6. IBM (NYSE: IBM) – IBM Cloud e Hybrid Cloud (Red Hat)
IBM è un altro protagonista storico dell’IT che sta reinventandosi nell’era del cloud. La strategia di IBM punta sull’Hybrid Cloud: invece di competere testa a testa con AWS/Azure sui servizi pubblici generici, IBM offre una combinazione di soluzioni cloud private, infrastrutture ibride e servizi software aperti orchestrati con la piattaforma Red Hat. L’acquisizione di Red Hat nel 2019 (per $34 miliardi) è stato il fulcro di questa trasformazione: Red Hat OpenShift è diventato il tessuto connettivo del cloud ibrido IBM, consentendo alle aziende di eseguire applicazioni containerizzate on-premise e su cloud pubblici diversi con coerenza. IBM fornisce dunque sia il proprio IBM Cloud pubblico (specialmente apprezzato in settori come banche, dove offre elevata sicurezza e conformità), sia – soprattutto – servizi di integrazione e software per gestire ambienti multi-cloud. A ciò si aggiunge l’expertise nei servizi di consulenza cloud (IBM Consulting) che aiutano i clienti nella migrazione e gestione. Nel 2024 la strategia ha iniziato a pagare: i ricavi cloud ibrido di IBM hanno raggiunto $22,2 miliardi (+11% YoY), con Red Hat in crescita robusta (+17% a cambi costanti nel Q2 2025). Inoltre, IBM sta investendo nell’AI enterprise strettamente legata al cloud: ha lanciato la piattaforma watsonx (erede di Watson) che consente di addestrare e usare modelli AI su scala aziendale, integrata nativamente in ambienti hybrid cloud.

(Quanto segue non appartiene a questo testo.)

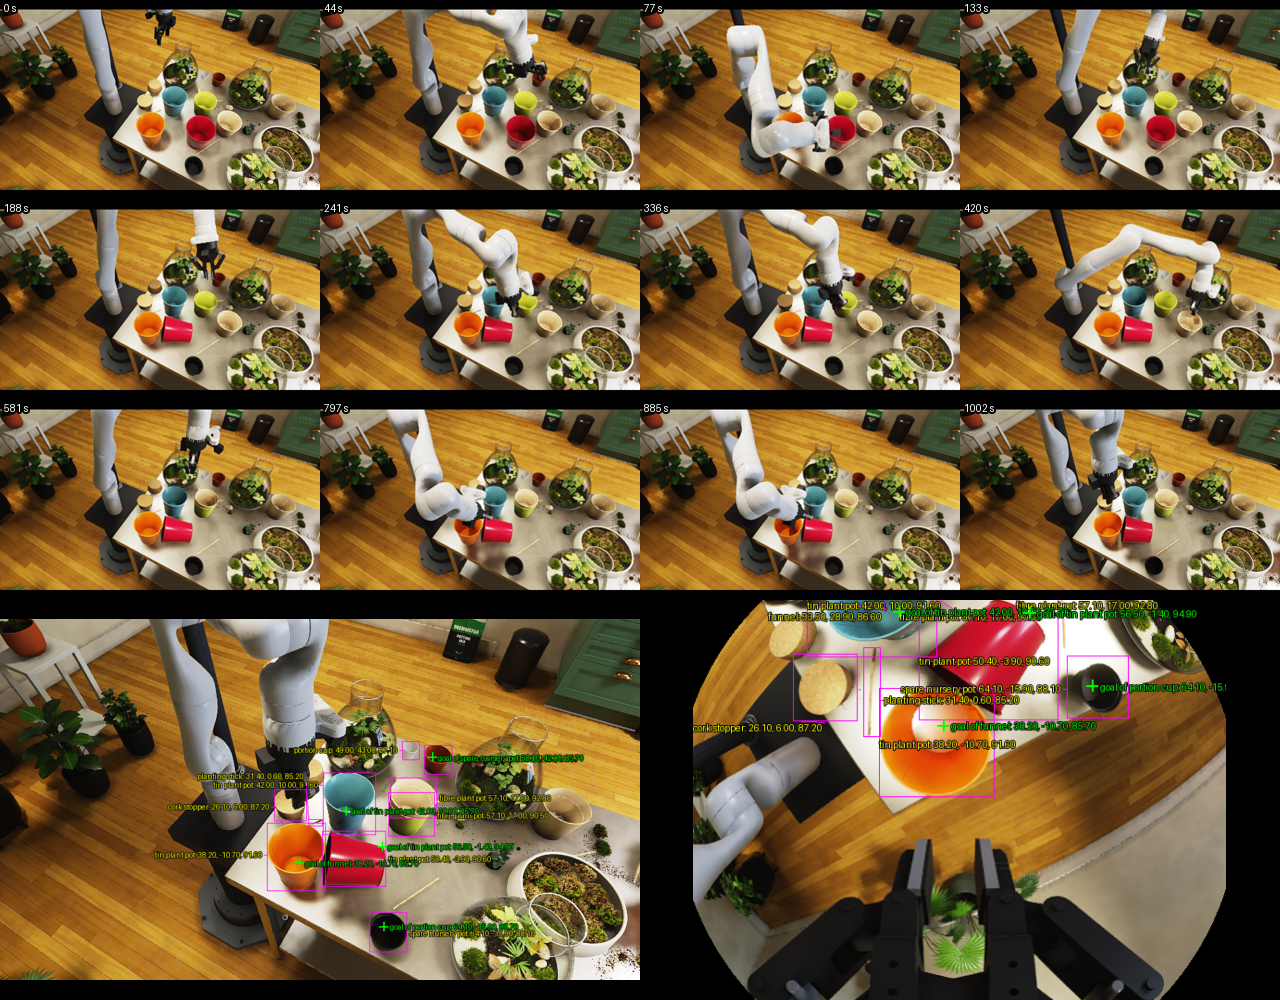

Dal punto di vista finanziario, IBM continua ad essere un’azienda solida ma a crescita lenta. Nel 2024 ha generato $62,8 miliardi di ricavi totali (+1%), riflettendo il declino di attività legacy compensato dall’incremento nel cloud. La redditività rimane buona: margine operativo ~17-18% e margine netto intorno al 9-10% (escludendo oneri non ricorrenti). IBM produce inoltre cassa consistente: nel 2024 ha realizzato $12,7 miliardi di free cash flow, e ha alzato la guidance a >$13,5 mld per il 2025. Questi flussi finanziano il suo generoso dividendo (yield ~4-5%) e permettono di sostenere investimenti inorganici se necessario. A differenza di altri, IBM mantiene un approccio disciplinato al CAPEX: investe sui $4-5 miliardi l’anno in data center (molto meno dei colossi cloud), affidandosi anche a partnership. Questo rispecchia la sua focalizzazione su cloud ibrido (spesso usando infrastrutture del cliente stesso o di terzi, orchestrate con Red Hat). Il titolo IBM tratta a multipli relativamente bassi rispetto al settore tech (P/E forward ~15-20), riflettendo il modesto outlook di crescita. Tuttavia, la componente cloud sta lentamente aumentando il proprio peso sui ricavi e sui margini.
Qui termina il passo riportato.